Para Sueli, os casos de racismo contra jogadores de futebol e a violência que vi­tima jovens negros são exemplos de co­mo a intolerância racial já não pode mais ser disfarçada.
 
“Vocês são a geração que vai enfren­tar a dimensão mais truculenta dessa lu­ta. É isso que os aguarda: o conflito ex­plícito, o conflito direto. E o nosso temor enquanto velha geração de militantes era saber se tem gente para segurar esse ro­jão, se temos organização política para fazer esse enfrentamento.”
 
O discurso lúcido de Sueli se dirigiu ao grupo de jovens presentes na plenária de campanha do professor Douglas Bel­chior, que disputa uma vaga na Câmara dos Deputados pelo estado de São Pau­lo.
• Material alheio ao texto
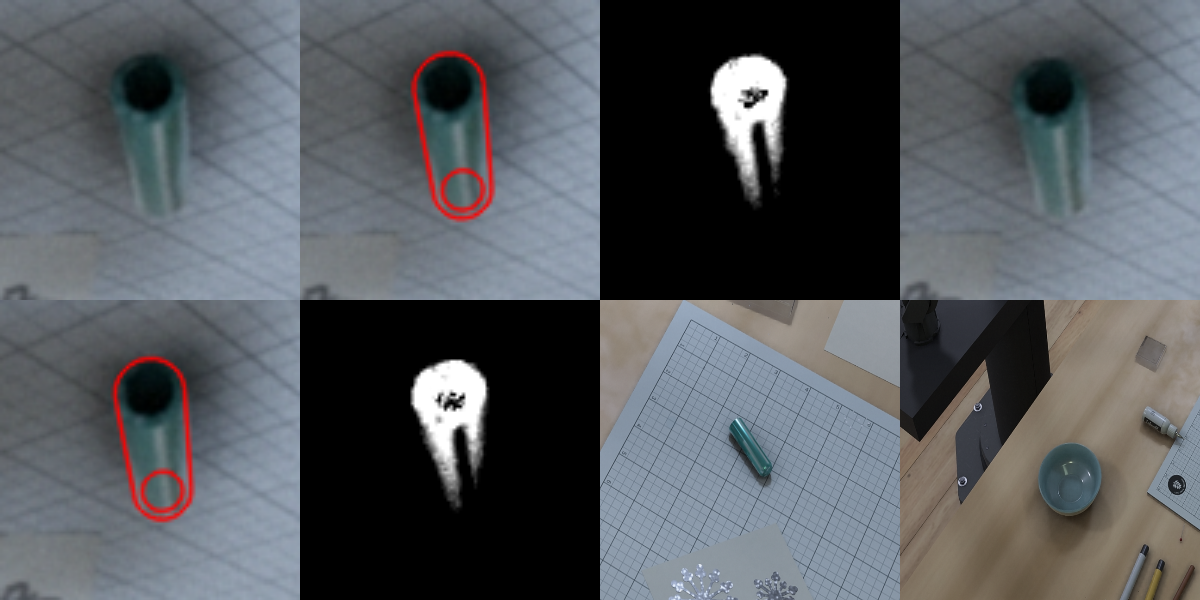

Com o lema “Um preto no recinto”, a atividade reuniu, no último dia 20 de se­tembro, lideranças da nova e antiga ge­ração para refletir sobre a necessidade de candidaturas surgidas do seio de organi­zações negras. Juninho Palmarino foi in­dicado como deputado estadual, também por São Paulo.
 
A possibilidade de construção de uma nova sociedade a partir da via eleitoral costuma gerar acalorados debates entre membros do movimento social organiza­do. Reginaldo Bispo, do Movimento Ne­gro Unificado (MNU), sempre foi resis­tente a essa opção, mas considera o atual momento político do país extremamen­te delicado, o que torna necessário a pre­sença de porta-vozes comprometidos com as demandas sociais.
 
“Uma Boate Kiss a cada dois dias sem que se sensibilize nenhum poder, ne­nhum segmento de importância que de­cide qualquer coisa... é preciso que a gen­te tenha uma voz que chame atenção, unifique esse discurso para que a gente vá para cima e mude essa realidade”, de­clarou Bispo.
 
O ativista se refere à comoção gera­da na opinião pública pela tragédia na qual morreram 242 jovens em decor­rência de um incêndio em um salão de baile. Ao mesmo tempo, segundo Bispo, pouco destaque é dado aos jovens ne­gros que são assassinados diariamente nas periferias.